MetaCC: A Channel Coding Benchmark for Meta-Learning

By Rui Li Samsung AI Center - Cambridge

TL;DR: We propose channel coding as a novel benchmark to study several aspects of meta-learning, including the impact of task distribution breadth and shift on meta-learner performance, which can be controlled in the coding problem.


Challenges in Studying of Meta-Learning

Meta-learning, or learning-to-learn, has recently grown into a thriving research area in which rapid progress is being made [1, 2, 3], thanks to its proven ability to learn new tasks in a data-efficient manner. While performance has improved steadily, particularly on standard image recognition benchmarks, several fundamental outstanding challenges have been identified [3]. Notably, state-of-the-art meta-learners have been shown to suffer in realistic settings [4, 5], when the task distribution is broad and multi-modal; and when there is distribution shift between the (meta)training and (meta)testing tasks. These conditions are relevant in most real-world applications. For example, robots should generalize across the range of manipulation tasks of interest to humans [4], and image recognition systems should cover a realistically wide range of image types [5].

Figure 1.  Schematic illustration of meta-learning scenarios.

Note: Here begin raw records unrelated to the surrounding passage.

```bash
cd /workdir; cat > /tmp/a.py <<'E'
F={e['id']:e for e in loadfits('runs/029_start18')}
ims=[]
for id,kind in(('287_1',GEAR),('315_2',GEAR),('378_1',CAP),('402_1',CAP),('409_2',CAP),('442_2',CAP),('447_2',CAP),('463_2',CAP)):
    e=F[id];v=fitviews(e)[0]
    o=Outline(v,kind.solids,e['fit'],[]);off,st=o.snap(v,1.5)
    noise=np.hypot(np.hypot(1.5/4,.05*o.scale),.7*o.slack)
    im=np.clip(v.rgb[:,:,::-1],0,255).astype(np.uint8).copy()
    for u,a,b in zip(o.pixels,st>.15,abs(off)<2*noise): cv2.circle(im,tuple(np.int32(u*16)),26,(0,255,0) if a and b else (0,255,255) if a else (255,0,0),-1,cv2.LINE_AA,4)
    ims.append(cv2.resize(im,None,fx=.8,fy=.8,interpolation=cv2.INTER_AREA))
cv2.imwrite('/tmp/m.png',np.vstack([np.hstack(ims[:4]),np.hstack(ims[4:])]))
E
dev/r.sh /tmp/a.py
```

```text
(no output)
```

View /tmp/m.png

Top: The typical assumption of training distribution being equal to testing distribution is rarely met in practice. Bottom: Realistic scenarios pose distribution shift between training and deployment .

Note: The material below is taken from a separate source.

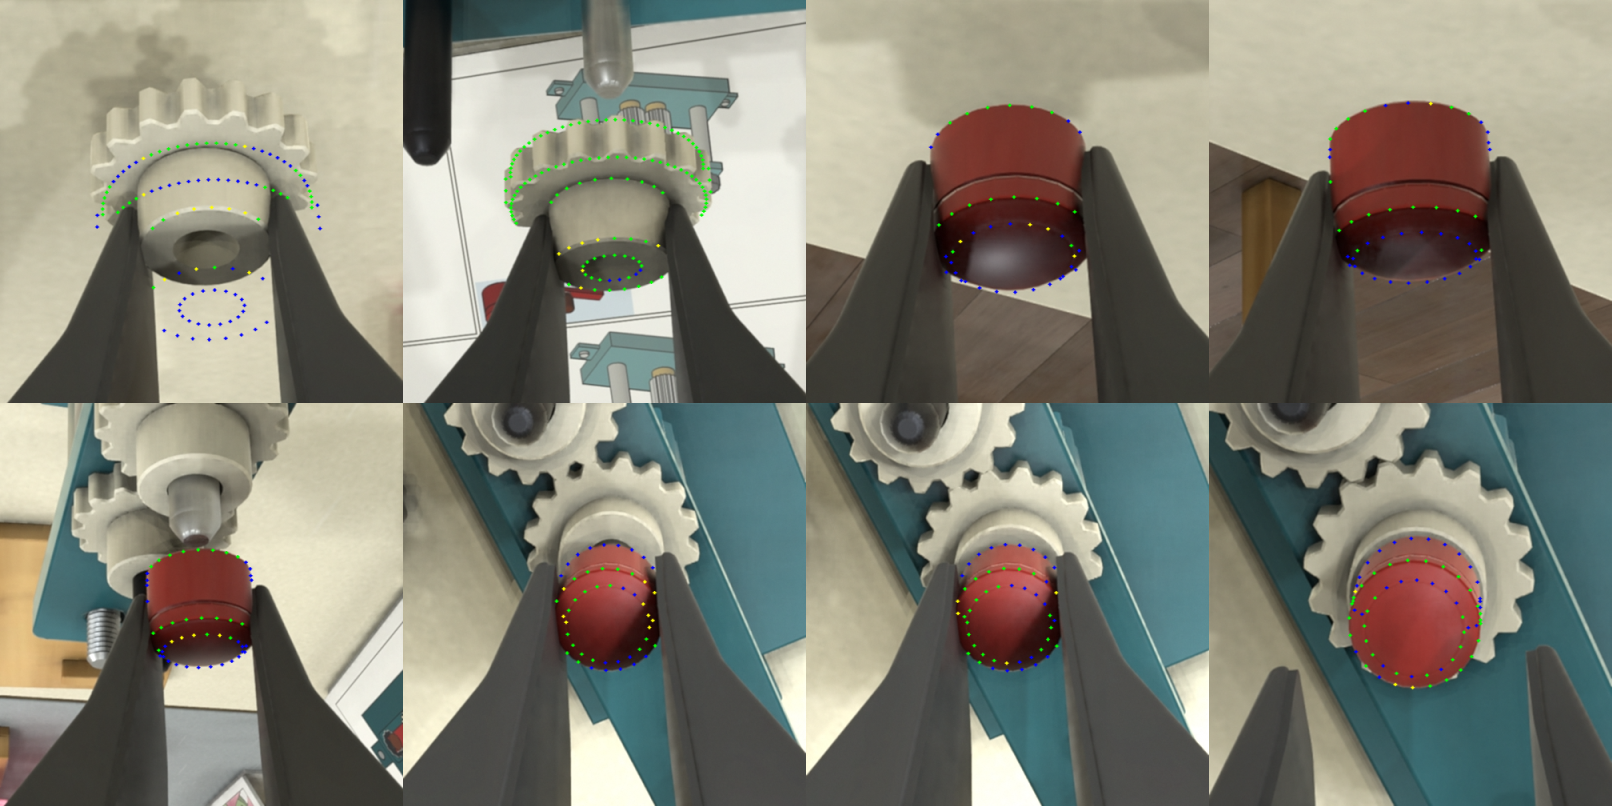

However, systematic study of these issues is hampered because conventional benchmarks do not provide a way to quantitatively measure or control the complexity or similarity of task distributions: Does an image recognition benchmark covering birds and air-planes provide a more or less complex task distribution to meta-learn than one covering flowers and vehicles? Is there greater task-shift if a robot trained to pick up objects must adapt to opening a drawer or throwing a ball?

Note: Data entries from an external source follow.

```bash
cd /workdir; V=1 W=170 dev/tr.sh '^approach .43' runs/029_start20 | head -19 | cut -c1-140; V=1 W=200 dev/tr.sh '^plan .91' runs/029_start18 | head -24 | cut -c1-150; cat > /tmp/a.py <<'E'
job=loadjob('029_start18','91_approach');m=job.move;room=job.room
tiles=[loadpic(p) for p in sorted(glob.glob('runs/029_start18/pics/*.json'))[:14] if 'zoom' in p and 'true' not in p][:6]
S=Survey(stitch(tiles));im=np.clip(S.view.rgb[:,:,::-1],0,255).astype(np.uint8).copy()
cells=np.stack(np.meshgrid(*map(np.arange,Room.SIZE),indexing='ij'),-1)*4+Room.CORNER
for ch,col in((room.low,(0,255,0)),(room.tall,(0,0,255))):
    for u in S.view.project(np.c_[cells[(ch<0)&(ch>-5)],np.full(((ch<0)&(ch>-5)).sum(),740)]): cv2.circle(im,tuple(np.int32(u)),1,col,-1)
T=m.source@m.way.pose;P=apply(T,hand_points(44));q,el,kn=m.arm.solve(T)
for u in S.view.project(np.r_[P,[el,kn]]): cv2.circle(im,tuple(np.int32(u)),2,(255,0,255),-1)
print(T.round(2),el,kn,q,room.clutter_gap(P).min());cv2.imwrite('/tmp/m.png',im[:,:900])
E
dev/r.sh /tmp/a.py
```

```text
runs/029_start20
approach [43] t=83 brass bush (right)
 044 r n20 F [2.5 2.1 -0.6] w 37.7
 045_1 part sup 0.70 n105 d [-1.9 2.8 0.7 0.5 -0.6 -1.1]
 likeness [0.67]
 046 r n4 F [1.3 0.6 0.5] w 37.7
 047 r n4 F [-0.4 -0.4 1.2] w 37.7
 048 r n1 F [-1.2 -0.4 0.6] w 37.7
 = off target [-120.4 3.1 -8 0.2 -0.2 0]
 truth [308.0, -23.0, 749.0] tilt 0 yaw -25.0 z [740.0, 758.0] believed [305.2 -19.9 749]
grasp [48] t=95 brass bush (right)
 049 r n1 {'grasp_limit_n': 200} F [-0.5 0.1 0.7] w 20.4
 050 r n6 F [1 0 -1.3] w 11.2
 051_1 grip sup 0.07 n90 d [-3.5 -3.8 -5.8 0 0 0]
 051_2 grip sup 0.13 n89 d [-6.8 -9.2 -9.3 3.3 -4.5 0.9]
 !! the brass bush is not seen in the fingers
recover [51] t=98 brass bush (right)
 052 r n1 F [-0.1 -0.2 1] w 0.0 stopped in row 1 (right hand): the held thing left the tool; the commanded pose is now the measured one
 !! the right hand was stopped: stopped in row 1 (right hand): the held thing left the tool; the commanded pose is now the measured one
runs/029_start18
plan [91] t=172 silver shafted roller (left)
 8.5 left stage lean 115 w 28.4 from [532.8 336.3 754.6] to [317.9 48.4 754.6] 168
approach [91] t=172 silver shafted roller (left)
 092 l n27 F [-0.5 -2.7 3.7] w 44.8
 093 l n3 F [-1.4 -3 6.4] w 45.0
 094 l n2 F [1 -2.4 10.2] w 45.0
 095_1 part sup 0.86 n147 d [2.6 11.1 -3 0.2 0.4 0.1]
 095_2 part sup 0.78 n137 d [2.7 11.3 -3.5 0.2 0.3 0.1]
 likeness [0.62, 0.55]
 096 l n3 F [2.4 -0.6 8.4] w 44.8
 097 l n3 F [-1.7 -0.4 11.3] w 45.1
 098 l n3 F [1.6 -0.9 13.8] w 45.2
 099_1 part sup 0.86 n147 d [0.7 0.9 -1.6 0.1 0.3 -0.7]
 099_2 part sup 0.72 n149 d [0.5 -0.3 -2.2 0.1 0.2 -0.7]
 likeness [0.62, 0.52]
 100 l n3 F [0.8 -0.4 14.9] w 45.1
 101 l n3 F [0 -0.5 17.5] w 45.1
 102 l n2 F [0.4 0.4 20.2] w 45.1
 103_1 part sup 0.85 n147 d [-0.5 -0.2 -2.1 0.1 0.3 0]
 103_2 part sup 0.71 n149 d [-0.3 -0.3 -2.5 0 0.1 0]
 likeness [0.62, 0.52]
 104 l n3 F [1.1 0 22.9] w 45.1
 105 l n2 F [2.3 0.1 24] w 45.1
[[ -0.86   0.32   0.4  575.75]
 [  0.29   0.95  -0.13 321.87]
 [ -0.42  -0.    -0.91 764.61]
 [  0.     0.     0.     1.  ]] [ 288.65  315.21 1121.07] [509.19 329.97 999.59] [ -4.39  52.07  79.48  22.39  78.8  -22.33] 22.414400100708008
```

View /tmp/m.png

In a recent paper [6], we contribute to the future study of these issues by introducing a channel coding meta-learning benchmark termed MetaCC, which enables finer control and measurement of task-distribution complexity and shift.

Channel Coding Relevance

Channel coding is a classic problem in communications theory. It is about how to encode/decode data to be transmitted over a capacity limited noisy channel so as to maximize the fidelity of the received transmission. While there is extensive theory on optimal codes for analytically tractable (e.g., Gaussian) channels, recent work has shown that codecs obtained by deep learning provide clearly superior performance on more complex challenging channels [7].

Existing best neural channel coding is achieved by training codecs tuned to the noise properties of a given channel. Thus, a highly practical meta-learning problem arises: Meta-learning a channel code learner on a distribution of training channels, which can rapidly adapt to the characteristics of a newly encountered channel. For example, the role of meta-learning is now to enable the codec of a user's wireless mobile device to rapidly adapt for best reception as she traverses different environments or switches on/off other sources of interference.

Figure 2.  An illustration of the channel coding problem.

We introduce channel coding problems as tasks to study the performance of meta-learners, defining the MetaCC benchmark to complement existing ones [4, 5]. Our benchmark spans five channel families, including a real-world measurement of channels based on Software Defined Radio (SDR). We show how the channel coding problem uniquely leads to natural model-agnostic ways to measure the breadth of a task distribution, as well as the shift between two task distributions (Fig. 1) – quantities that are not straightforward to measure in vision benchmarks.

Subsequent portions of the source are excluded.